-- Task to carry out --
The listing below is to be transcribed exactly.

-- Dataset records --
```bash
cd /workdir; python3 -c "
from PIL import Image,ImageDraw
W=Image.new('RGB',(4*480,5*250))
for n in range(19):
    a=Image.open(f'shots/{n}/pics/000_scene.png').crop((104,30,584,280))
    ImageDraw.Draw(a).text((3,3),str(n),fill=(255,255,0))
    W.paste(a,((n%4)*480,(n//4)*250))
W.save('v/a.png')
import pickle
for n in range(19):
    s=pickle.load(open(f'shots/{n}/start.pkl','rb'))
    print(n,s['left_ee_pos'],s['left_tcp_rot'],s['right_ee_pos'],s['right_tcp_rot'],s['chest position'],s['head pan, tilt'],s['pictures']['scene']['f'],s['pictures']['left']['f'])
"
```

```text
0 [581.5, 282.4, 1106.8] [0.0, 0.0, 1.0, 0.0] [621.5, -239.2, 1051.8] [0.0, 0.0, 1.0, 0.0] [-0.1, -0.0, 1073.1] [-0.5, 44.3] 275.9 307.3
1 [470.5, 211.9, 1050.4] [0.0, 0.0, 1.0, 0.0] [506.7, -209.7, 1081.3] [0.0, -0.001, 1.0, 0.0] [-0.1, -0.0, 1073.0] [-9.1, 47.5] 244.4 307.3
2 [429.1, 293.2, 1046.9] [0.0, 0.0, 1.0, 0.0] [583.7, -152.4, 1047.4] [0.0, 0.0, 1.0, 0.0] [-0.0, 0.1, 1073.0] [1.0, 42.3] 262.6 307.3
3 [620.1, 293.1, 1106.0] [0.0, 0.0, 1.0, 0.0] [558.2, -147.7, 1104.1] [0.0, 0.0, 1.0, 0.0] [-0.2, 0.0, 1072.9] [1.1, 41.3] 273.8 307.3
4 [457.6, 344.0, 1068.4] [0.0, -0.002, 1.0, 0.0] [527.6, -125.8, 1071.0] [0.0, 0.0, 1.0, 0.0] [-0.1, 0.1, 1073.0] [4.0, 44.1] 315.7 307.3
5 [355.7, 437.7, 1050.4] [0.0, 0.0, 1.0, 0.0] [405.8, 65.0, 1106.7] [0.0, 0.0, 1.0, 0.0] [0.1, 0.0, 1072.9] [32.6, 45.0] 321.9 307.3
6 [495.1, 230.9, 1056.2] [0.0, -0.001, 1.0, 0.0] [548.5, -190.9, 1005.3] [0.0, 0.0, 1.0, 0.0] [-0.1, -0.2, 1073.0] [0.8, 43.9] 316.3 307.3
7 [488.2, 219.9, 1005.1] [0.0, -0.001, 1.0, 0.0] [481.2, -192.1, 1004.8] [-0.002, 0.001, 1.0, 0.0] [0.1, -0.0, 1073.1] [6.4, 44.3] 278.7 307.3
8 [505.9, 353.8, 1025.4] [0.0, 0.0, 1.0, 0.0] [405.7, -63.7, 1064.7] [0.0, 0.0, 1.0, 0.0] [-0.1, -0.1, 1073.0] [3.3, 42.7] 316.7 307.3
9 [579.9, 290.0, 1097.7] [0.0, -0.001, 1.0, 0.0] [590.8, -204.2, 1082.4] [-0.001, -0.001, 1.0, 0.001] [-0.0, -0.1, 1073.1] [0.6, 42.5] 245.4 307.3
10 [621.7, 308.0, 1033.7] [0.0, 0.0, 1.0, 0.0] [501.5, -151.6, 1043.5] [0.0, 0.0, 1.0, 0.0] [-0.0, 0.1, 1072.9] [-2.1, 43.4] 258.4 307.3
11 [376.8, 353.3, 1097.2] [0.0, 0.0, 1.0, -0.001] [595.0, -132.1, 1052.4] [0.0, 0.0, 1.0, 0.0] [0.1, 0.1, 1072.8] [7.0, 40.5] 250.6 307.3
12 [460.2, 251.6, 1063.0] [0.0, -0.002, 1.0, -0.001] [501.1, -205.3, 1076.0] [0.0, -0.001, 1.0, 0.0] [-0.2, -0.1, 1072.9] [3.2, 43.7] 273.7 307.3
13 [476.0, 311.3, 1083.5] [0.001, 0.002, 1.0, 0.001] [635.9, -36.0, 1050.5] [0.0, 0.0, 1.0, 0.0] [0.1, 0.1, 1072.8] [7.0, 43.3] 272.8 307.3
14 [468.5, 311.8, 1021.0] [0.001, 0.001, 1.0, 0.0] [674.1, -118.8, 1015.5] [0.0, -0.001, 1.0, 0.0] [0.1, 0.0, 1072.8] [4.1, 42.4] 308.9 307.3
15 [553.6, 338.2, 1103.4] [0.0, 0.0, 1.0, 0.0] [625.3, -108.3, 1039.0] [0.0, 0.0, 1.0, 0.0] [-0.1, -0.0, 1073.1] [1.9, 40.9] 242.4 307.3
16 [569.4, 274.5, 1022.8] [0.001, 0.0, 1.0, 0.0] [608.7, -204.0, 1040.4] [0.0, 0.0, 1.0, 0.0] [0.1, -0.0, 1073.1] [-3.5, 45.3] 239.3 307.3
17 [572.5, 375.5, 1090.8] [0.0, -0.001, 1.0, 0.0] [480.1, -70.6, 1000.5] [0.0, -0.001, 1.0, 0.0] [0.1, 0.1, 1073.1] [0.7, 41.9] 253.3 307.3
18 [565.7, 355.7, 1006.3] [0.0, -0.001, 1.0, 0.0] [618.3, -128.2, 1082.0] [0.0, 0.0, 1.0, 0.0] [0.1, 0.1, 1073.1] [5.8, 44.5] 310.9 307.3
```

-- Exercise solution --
```bash
cd /workdir; python3 -c "
from PIL import Image,ImageDraw
W=Image.new('RGB',(4*480,5*250))
for n in range(19):
    a=Image.open(f'shots/{n}/pics/000_scene.png').crop((104,30,584,280))
    ImageDraw.Draw(a).text((3,3),str(n),fill=(255,255,0))
    W.paste(a,((n%4)*480,(n//4)*250))
W.save('v/a.png')
import pickle
for n in range(19):
    s=pickle.load(open(f'shots/{n}/start.pkl','rb'))
    print(n,s['left_ee_pos'],s['left_tcp_rot'],s['right_ee_pos'],s['right_tcp_rot'],s['chest position'],s['head pan, tilt'],s['pictures']['scene']['f'],s['pictures']['left']['f'])
"
```

```text
0 [581.5, 282.4, 1106.8] [0.0, 0.0, 1.0, 0.0] [621.5, -239.2, 1051.8] [0.0, 0.0, 1.0, 0.0] [-0.1, -0.0, 1073.1] [-0.5, 44.3] 275.9 307.3
1 [470.5, 211.9, 1050.4] [0.0, 0.0, 1.0, 0.0] [506.7, -209.7, 1081.3] [0.0, -0.001, 1.0, 0.0] [-0.1, -0.0, 1073.0] [-9.1, 47.5] 244.4 307.3
2 [429.1, 293.2, 1046.9] [0.0, 0.0, 1.0, 0.0] [583.7, -152.4, 1047.4] [0.0, 0.0, 1.0, 0.0] [-0.0, 0.1, 1073.0] [1.0, 42.3] 262.6 307.3
3 [620.1, 293.1, 1106.0] [0.0, 0.0, 1.0, 0.0] [558.2, -147.7, 1104.1] [0.0, 0.0, 1.0, 0.0] [-0.2, 0.0, 1072.9] [1.1, 41.3] 273.8 307.3
4 [457.6, 344.0, 1068.4] [0.0, -0.002, 1.0, 0.0] [527.6, -125.8, 1071.0] [0.0, 0.0, 1.0, 0.0] [-0.1, 0.1, 1073.0] [4.0, 44.1] 315.7 307.3
5 [355.7, 437.7, 1050.4] [0.0, 0.0, 1.0, 0.0] [405.8, 65.0, 1106.7] [0.0, 0.0, 1.0, 0.0] [0.1, 0.0, 1072.9] [32.6, 45.0] 321.9 307.3
6 [495.1, 230.9, 1056.2] [0.0, -0.001, 1.0, 0.0] [548.5, -190.9, 1005.3] [0.0, 0.0, 1.0, 0.0] [-0.1, -0.2, 1073.0] [0.8, 43.9] 316.3 307.3
7 [488.2, 219.9, 1005.1] [0.0, -0.001, 1.0, 0.0] [481.2, -192.1, 1004.8] [-0.002, 0.001, 1.0, 0.0] [0.1, -0.0, 1073.1] [6.4, 44.3] 278.7 307.3
8 [505.9, 353.8, 1025.4] [0.0, 0.0, 1.0, 0.0] [405.7, -63.7, 1064.7] [0.0, 0.0, 1.0, 0.0] [-0.1, -0.1, 1073.0] [3.3, 42.7] 316.7 307.3
9 [579.9, 290.0, 1097.7] [0.0, -0.001, 1.0, 0.0] [590.8, -204.2, 1082.4] [-0.001, -0.001, 1.0, 0.001] [-0.0, -0.1, 1073.1] [0.6, 42.5] 245.4 307.3
10 [621.7, 308.0, 1033.7] [0.0, 0.0, 1.0, 0.0] [501.5, -151.6, 1043.5] [0.0, 0.0, 1.0, 0.0] [-0.0, 0.1, 1072.9] [-2.1, 43.4] 258.4 307.3
11 [376.8, 353.3, 1097.2] [0.0, 0.0, 1.0, -0.001] [595.0, -132.1, 1052.4] [0.0, 0.0, 1.0, 0.0] [0.1, 0.1, 1072.8] [7.0, 40.5] 250.6 307.3
12 [460.2, 251.6, 1063.0] [0.0, -0.002, 1.0, -0.001] [501.1, -205.3, 1076.0] [0.0, -0.001, 1.0, 0.0] [-0.2, -0.1, 1072.9] [3.2, 43.7] 273.7 307.3
13 [476.0, 311.3, 1083.5] [0.001, 0.002, 1.0, 0.001] [635.9, -36.0, 1050.5] [0.0, 0.0, 1.0, 0.0] [0.1, 0.1, 1072.8] [7.0, 43.3] 272.8 307.3
14 [468.5, 311.8, 1021.0] [0.001, 0.001, 1.0, 0.0] [674.1, -118.8, 1015.5] [0.0, -0.001, 1.0, 0.0] [0.1, 0.0, 1072.8] [4.1, 42.4] 308.9 307.3
15 [553.6, 338.2, 1103.4] [0.0, 0.0, 1.0, 0.0] [625.3, -108.3, 1039.0] [0.0, 0.0, 1.0, 0.0] [-0.1, -0.0, 1073.1] [1.9, 40.9] 242.4 307.3
16 [569.4, 274.5, 1022.8] [0.001, 0.0, 1.0, 0.0] [608.7, -204.0, 1040.4] [0.0, 0.0, 1.0, 0.0] [0.1, -0.0, 1073.1] [-3.5, 45.3] 239.3 307.3
17 [572.5, 375.5, 1090.8] [0.0, -0.001, 1.0, 0.0] [480.1, -70.6, 1000.5] [0.0, -0.001, 1.0, 0.0] [0.1, 0.1, 1073.1] [0.7, 41.9] 253.3 307.3
18 [565.7, 355.7, 1006.3] [0.0, -0.001, 1.0, 0.0] [618.3, -128.2, 1082.0] [0.0, 0.0, 1.0, 0.0] [0.1, 0.1, 1073.1] [5.8, 44.5] 310.9 307.3
```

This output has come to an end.